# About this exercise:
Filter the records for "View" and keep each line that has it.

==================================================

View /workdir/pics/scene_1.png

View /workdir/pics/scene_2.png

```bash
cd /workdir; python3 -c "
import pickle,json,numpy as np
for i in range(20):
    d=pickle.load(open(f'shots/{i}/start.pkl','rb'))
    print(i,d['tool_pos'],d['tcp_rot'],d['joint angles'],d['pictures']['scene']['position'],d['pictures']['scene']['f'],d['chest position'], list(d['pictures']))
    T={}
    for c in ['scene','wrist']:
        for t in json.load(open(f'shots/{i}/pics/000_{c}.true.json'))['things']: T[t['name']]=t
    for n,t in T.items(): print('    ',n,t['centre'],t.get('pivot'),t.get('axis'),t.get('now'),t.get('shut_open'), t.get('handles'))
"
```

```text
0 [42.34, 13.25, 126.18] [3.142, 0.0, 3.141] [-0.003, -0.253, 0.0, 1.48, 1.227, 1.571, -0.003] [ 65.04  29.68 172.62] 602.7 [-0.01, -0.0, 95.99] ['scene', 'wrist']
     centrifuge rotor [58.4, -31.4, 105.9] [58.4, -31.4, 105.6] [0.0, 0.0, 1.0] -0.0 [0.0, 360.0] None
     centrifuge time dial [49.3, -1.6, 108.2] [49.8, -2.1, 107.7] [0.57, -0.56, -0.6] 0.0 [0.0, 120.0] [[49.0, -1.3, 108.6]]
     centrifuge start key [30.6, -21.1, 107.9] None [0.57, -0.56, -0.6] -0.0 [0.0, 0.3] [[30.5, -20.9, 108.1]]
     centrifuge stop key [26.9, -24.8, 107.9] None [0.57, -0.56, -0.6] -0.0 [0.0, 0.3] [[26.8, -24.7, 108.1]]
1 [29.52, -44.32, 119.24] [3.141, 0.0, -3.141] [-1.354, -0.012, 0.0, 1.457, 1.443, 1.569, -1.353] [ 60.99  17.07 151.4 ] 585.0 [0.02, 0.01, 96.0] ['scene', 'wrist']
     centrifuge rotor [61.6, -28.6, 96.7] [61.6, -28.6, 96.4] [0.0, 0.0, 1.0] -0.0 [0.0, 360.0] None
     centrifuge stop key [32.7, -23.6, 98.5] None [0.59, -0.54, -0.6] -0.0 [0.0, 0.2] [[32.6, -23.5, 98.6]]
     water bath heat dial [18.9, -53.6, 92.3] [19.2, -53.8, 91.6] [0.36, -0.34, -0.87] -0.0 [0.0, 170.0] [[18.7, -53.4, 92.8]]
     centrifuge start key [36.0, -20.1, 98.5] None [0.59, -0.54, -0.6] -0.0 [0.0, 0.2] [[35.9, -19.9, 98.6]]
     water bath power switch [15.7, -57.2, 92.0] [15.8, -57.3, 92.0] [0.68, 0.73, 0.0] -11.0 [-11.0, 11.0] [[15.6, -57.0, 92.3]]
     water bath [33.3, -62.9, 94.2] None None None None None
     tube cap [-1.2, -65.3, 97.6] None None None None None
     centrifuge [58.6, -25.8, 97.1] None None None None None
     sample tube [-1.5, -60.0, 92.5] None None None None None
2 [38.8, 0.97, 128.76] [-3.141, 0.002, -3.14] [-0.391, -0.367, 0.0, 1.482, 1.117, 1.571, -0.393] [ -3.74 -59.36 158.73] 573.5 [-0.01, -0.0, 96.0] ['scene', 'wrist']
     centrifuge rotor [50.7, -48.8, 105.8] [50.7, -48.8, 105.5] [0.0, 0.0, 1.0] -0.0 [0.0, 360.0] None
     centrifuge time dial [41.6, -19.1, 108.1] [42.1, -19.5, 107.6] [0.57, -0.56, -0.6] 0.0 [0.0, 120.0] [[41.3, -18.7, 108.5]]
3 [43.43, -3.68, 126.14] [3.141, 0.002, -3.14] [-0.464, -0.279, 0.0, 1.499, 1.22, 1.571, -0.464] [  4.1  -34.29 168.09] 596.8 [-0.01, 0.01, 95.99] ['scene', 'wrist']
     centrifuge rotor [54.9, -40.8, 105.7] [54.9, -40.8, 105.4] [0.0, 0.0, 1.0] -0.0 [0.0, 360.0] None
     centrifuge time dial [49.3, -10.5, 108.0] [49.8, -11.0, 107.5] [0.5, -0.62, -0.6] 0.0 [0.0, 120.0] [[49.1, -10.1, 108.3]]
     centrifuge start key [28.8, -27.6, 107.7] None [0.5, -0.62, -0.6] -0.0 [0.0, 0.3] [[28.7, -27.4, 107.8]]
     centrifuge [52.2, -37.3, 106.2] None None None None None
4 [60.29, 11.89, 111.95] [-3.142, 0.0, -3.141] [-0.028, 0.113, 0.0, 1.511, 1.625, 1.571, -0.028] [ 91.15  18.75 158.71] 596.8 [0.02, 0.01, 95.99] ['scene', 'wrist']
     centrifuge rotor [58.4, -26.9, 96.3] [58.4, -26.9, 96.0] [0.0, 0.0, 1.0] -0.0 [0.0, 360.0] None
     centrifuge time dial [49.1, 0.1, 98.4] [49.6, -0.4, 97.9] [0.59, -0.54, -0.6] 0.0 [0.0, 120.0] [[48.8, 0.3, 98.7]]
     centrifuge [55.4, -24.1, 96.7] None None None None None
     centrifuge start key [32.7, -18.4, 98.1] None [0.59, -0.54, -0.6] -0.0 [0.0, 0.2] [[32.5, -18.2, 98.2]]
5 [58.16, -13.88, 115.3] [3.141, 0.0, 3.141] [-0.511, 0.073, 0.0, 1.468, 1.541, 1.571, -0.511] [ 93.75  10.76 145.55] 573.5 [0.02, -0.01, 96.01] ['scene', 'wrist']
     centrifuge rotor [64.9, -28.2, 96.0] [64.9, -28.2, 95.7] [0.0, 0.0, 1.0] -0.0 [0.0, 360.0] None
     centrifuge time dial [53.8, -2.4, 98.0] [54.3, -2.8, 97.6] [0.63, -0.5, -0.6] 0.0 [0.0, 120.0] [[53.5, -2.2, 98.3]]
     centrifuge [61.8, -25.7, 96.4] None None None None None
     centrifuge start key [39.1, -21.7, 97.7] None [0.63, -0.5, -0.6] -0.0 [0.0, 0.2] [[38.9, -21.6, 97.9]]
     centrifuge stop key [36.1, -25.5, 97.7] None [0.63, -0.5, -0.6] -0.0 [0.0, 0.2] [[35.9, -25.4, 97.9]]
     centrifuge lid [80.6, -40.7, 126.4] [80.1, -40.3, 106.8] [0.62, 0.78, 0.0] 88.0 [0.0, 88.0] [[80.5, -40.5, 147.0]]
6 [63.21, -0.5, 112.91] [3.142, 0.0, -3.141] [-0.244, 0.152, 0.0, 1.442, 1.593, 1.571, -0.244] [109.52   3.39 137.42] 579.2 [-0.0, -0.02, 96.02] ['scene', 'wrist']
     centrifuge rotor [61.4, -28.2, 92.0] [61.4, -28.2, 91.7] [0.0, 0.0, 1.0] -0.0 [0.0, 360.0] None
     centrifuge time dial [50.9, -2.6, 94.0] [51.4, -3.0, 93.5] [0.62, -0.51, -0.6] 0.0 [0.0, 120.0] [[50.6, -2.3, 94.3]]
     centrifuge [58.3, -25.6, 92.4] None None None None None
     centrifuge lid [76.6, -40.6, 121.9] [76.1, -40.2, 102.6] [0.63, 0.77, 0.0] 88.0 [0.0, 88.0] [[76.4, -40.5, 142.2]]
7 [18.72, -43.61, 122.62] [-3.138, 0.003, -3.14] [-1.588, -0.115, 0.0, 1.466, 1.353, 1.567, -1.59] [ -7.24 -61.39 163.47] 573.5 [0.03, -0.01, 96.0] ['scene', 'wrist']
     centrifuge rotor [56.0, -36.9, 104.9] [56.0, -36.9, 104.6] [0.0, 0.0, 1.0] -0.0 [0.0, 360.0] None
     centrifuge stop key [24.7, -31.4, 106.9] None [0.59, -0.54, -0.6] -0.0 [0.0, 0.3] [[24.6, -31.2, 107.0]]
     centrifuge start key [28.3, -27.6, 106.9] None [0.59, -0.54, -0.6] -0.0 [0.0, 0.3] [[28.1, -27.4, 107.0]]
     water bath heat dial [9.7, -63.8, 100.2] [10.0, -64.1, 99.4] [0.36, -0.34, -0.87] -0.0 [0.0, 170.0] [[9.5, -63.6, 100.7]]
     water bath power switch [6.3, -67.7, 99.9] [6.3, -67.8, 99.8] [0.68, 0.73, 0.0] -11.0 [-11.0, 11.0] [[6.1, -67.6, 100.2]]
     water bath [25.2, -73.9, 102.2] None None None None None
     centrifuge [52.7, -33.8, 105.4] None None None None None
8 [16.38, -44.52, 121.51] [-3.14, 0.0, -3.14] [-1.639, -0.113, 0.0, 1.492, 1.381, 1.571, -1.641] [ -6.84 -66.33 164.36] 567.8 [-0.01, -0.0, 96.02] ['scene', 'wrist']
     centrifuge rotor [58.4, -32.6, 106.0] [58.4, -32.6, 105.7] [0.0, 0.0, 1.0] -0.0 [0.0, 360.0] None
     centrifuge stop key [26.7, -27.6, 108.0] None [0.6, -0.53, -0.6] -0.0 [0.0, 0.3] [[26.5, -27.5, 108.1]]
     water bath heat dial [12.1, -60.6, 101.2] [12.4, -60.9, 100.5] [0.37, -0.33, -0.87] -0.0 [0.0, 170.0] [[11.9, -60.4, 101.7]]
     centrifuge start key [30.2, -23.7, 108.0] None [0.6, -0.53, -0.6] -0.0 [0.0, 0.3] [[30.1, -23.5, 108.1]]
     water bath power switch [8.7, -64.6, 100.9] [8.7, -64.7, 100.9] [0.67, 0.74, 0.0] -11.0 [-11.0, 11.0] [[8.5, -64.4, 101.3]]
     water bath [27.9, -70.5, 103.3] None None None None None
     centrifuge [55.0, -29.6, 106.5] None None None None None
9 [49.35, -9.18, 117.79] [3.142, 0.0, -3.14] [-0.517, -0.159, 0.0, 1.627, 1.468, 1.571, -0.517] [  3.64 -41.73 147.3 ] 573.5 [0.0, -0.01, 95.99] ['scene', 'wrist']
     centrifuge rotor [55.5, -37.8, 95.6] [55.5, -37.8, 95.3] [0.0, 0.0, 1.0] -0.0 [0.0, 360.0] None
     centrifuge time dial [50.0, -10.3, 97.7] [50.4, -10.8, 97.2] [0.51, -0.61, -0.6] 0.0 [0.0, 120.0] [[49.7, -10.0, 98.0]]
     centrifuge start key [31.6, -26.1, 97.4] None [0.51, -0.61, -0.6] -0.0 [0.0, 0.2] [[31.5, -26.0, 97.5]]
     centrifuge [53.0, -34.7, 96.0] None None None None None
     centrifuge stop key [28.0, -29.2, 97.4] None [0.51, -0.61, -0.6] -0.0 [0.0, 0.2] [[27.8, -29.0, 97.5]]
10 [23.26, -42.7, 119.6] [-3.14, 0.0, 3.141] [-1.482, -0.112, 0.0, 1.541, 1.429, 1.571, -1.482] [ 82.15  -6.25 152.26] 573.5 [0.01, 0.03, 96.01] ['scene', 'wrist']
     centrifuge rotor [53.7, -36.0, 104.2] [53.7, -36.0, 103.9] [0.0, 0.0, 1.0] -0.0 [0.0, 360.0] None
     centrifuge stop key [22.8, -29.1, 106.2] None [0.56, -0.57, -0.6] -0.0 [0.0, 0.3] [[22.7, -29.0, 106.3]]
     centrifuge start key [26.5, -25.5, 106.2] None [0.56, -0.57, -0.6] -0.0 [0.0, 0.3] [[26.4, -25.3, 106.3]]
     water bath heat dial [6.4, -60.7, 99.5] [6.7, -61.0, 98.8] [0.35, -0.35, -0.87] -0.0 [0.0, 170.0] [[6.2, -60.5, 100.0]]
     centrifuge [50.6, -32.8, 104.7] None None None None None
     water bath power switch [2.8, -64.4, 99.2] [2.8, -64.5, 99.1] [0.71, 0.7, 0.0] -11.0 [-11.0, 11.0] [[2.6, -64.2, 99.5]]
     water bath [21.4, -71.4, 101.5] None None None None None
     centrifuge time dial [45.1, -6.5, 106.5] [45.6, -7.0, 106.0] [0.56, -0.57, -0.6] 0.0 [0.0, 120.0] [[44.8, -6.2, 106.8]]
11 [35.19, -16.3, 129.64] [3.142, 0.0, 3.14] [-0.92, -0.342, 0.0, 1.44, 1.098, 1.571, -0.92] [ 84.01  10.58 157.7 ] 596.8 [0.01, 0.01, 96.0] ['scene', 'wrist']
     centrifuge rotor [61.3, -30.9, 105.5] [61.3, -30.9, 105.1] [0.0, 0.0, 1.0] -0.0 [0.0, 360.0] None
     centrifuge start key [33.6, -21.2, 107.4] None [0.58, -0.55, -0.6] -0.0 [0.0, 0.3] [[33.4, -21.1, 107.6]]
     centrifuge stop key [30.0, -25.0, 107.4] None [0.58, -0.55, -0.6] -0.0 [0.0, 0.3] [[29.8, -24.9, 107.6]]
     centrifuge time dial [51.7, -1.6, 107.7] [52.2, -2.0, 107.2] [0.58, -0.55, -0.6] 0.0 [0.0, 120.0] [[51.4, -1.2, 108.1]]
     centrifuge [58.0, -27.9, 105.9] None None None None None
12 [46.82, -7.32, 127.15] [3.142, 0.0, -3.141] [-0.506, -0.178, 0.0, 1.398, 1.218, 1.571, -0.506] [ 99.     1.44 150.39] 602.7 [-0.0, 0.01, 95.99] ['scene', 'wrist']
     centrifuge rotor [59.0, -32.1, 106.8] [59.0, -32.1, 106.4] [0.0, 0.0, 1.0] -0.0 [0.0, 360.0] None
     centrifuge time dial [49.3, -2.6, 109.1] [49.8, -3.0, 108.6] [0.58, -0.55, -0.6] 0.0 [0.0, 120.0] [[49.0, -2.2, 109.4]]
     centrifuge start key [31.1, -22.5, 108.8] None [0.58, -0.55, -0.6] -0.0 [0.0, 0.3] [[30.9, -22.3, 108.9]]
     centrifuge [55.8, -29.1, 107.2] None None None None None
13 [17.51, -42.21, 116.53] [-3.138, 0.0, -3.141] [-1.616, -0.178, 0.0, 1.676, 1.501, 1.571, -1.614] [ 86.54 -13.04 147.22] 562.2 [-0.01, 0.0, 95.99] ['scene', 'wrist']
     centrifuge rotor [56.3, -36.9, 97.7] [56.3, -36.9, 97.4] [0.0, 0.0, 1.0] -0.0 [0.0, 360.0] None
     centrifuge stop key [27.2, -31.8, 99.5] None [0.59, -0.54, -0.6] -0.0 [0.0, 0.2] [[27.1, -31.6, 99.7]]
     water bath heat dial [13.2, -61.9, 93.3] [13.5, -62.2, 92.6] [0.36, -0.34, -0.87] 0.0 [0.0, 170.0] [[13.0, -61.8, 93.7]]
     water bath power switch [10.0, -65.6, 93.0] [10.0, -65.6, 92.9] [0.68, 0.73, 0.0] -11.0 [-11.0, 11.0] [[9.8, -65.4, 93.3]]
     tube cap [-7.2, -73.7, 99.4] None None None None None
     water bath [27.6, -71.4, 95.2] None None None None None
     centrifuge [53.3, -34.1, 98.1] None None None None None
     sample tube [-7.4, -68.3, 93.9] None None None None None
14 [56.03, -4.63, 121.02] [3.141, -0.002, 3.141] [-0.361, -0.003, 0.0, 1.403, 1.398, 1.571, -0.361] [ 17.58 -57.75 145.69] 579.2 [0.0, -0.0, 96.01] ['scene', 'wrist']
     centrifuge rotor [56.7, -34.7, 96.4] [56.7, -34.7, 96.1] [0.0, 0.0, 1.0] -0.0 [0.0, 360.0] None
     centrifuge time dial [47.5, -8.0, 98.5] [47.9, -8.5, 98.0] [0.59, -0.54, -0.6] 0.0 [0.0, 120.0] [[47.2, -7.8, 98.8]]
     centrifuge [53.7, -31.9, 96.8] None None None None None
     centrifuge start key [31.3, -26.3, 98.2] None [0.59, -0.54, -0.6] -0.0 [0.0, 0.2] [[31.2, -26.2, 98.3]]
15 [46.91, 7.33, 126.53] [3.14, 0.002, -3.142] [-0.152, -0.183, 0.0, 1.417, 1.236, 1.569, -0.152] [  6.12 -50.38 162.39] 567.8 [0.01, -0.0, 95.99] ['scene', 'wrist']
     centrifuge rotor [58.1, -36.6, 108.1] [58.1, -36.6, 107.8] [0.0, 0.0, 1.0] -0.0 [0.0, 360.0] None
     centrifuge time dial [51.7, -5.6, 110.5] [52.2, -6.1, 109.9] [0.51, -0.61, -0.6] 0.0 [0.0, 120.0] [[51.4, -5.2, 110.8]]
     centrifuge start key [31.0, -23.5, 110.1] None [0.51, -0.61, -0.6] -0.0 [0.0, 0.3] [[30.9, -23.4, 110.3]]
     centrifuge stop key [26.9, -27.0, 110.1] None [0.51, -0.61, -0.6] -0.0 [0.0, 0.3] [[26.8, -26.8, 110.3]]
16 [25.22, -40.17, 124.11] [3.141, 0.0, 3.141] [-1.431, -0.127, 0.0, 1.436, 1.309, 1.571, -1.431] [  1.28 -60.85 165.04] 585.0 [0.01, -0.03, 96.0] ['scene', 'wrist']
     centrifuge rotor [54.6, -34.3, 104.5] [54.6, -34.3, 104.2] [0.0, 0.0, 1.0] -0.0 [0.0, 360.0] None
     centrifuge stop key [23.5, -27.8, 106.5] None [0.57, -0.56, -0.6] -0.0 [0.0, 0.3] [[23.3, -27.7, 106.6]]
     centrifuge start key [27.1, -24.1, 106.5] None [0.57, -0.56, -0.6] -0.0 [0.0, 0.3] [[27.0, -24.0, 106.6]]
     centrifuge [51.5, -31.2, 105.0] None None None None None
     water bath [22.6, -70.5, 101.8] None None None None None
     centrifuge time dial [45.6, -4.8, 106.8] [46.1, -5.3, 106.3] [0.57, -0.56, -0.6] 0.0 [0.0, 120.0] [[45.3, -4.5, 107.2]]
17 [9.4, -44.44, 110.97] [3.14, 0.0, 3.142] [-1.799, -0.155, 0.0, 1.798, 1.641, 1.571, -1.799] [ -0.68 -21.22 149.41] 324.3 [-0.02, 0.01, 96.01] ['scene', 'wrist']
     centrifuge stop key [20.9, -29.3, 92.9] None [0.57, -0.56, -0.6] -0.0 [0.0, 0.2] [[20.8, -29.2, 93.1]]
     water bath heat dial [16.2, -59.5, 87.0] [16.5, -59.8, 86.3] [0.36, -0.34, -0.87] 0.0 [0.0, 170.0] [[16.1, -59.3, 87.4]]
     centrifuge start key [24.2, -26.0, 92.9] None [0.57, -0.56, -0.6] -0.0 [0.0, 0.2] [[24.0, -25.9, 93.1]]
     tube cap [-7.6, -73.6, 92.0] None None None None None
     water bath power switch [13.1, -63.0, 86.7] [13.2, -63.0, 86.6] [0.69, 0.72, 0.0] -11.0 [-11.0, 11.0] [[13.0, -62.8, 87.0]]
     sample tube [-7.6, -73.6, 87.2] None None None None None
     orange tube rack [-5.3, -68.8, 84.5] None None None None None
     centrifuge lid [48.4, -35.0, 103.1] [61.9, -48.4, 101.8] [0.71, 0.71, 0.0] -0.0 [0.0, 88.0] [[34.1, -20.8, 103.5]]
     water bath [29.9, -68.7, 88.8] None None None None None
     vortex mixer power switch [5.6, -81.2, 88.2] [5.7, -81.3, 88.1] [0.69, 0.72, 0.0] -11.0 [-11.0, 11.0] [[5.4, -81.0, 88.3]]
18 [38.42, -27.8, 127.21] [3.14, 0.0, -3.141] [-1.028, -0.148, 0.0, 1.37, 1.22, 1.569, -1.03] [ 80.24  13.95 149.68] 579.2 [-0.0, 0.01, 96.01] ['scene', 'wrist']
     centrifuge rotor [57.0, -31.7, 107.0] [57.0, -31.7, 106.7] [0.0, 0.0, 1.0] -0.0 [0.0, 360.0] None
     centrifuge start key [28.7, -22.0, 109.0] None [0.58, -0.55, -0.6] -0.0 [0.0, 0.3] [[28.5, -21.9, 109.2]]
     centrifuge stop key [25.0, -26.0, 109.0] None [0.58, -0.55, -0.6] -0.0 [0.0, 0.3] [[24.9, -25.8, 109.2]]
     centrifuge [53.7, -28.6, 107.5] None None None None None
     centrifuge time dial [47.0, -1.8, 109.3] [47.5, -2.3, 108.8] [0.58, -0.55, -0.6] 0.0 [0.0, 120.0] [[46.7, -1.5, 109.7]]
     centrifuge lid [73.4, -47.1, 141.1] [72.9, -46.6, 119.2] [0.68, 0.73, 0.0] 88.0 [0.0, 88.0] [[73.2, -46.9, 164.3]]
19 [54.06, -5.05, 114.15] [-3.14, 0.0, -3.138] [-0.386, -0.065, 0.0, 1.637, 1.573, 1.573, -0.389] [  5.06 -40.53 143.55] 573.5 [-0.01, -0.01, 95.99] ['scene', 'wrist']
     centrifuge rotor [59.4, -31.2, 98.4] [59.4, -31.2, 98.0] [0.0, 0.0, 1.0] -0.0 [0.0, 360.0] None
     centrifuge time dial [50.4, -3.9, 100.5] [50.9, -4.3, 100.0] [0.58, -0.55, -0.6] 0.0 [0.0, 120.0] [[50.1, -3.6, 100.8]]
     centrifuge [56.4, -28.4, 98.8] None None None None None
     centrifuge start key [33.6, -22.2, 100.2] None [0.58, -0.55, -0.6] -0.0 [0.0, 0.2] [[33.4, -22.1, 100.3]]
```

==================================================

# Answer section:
View /workdir/pics/scene_1.png
View /workdir/pics/scene_2.png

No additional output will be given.